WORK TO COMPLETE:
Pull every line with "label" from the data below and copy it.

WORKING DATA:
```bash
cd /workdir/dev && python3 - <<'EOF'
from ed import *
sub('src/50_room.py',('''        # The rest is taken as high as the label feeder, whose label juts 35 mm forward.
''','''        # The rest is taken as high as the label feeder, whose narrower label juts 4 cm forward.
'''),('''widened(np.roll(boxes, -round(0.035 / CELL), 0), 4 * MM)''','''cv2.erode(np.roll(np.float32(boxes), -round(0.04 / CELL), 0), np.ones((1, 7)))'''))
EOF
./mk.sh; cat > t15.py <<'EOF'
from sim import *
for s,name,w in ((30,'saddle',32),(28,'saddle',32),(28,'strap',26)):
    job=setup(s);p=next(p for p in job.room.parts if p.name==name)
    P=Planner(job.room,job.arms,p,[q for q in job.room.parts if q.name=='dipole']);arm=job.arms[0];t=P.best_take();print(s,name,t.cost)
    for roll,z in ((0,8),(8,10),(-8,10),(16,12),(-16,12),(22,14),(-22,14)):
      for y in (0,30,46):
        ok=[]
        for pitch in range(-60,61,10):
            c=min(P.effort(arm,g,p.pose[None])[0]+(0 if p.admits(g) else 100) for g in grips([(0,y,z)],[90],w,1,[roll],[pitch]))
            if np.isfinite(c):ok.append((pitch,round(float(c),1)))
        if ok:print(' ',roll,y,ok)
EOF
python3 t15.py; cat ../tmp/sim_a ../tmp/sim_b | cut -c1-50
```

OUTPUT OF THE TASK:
sub('src/50_room.py',('''        # The rest is taken as high as the label feeder, whose label juts 35 mm forward.
''','''        # The rest is taken as high as the label feeder, whose narrower label juts 4 cm forward.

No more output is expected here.